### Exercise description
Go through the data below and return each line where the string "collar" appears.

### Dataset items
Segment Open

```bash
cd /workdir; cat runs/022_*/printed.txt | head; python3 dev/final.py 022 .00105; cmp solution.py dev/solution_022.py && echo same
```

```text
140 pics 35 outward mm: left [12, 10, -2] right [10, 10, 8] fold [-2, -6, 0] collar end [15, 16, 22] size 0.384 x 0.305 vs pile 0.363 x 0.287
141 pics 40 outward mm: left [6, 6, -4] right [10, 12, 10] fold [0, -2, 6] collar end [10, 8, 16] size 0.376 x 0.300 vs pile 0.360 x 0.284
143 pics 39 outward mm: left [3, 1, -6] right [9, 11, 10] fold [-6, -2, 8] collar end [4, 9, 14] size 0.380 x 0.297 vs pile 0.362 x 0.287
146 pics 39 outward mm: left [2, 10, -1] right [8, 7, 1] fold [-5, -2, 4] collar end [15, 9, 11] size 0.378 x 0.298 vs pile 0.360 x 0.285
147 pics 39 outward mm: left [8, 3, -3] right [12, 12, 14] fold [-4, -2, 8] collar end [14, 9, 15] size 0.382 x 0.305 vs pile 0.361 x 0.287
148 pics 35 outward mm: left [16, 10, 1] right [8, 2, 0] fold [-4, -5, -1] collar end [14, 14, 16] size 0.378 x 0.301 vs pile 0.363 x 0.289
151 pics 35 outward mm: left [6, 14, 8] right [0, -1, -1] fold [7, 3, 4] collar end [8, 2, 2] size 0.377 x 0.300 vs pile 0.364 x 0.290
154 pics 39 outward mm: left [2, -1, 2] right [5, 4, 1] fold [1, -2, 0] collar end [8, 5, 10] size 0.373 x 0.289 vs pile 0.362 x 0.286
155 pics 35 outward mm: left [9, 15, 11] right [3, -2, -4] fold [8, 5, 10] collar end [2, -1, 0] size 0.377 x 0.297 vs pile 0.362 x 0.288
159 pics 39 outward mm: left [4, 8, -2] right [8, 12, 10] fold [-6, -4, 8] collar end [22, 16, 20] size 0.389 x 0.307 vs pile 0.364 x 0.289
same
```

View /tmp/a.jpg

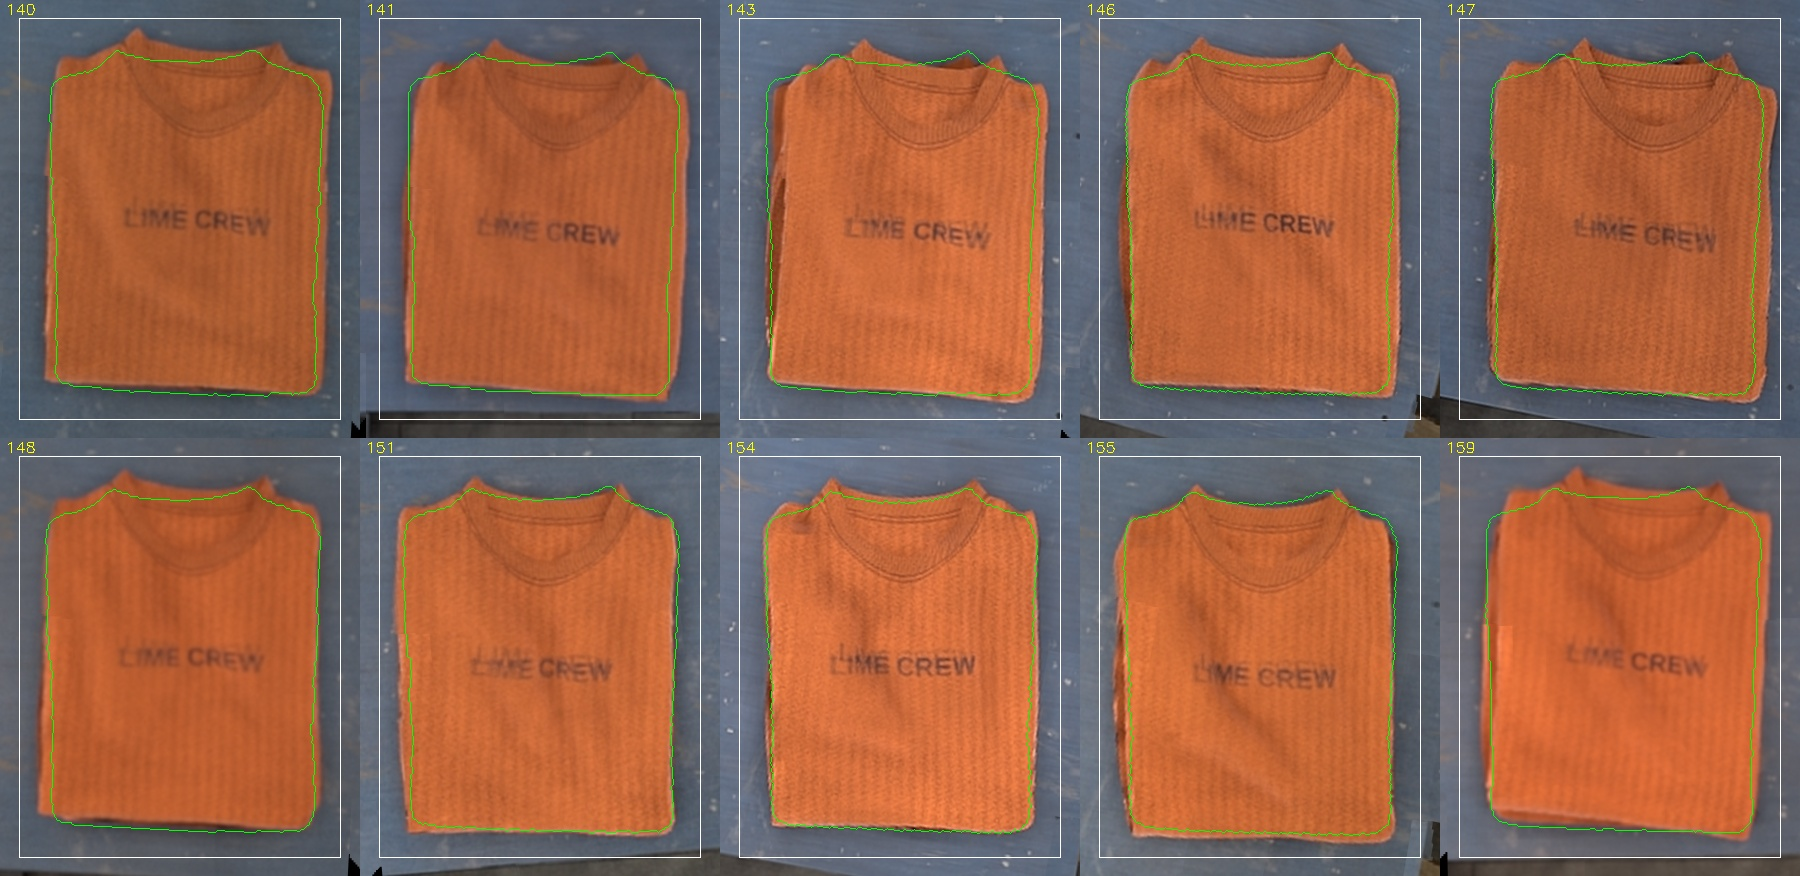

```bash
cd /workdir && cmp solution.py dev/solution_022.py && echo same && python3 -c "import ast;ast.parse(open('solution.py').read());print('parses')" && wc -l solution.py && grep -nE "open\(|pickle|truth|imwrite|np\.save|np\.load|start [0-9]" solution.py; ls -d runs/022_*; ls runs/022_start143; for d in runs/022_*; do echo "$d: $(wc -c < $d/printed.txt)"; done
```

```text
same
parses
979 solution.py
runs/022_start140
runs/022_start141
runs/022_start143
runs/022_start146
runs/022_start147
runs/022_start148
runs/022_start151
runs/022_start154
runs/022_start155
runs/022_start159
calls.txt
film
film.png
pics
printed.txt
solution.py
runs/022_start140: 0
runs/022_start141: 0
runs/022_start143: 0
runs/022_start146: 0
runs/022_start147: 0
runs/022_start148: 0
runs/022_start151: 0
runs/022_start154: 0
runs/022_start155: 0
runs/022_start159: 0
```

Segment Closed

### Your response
140 pics 35 outward mm: left [12, 10, -2] right [10, 10, 8] fold [-2, -6, 0] collar end [15, 16, 22] size 0.384 x 0.305 vs pile 0.363 x 0.287
141 pics 40 outward mm: left [6, 6, -4] right [10, 12, 10] fold [0, -2, 6] collar end [10, 8, 16] size 0.376 x 0.300 vs pile 0.360 x 0.284
143 pics 39 outward mm: left [3, 1, -6] right [9, 11, 10] fold [-6, -2, 8] collar end [4, 9, 14] size 0.380 x 0.297 vs pile 0.362 x 0.287
146 pics 39 outward mm: left [2, 10, -1] right [8, 7, 1] fold [-5, -2, 4] collar end [15, 9, 11] size 0.378 x 0.298 vs pile 0.360 x 0.285
147 pics 39 outward mm: left [8, 3, -3] right [12, 12, 14] fold [-4, -2, 8] collar end [14, 9, 15] size 0.382 x 0.305 vs pile 0.361 x 0.287
148 pics 35 outward mm: left [16, 10, 1] right [8, 2, 0] fold [-4, -5, -1] collar end [14, 14, 16] size 0.378 x 0.301 vs pile 0.363 x 0.289
151 pics 35 outward mm: left [6, 14, 8] right [0, -1, -1] fold [7, 3, 4] collar end [8, 2, 2] size 0.377 x 0.300 vs pile 0.364 x 0.290
154 pics 39 outward mm: left [2, -1, 2] right [5, 4, 1] fold [1, -2, 0] collar end [8, 5, 10] size 0.373 x 0.289 vs pile 0.362 x 0.286
155 pics 35 outward mm: left [9, 15, 11] right [3, -2, -4] fold [8, 5, 10] collar end [2, -1, 0] size 0.377 x 0.297 vs pile 0.362 x 0.288
159 pics 39 outward mm: left [4, 8, -2] right [8, 12, 10] fold [-6, -4, 8] collar end [22, 16, 20] size 0.389 x 0.307 vs pile 0.364 x 0.289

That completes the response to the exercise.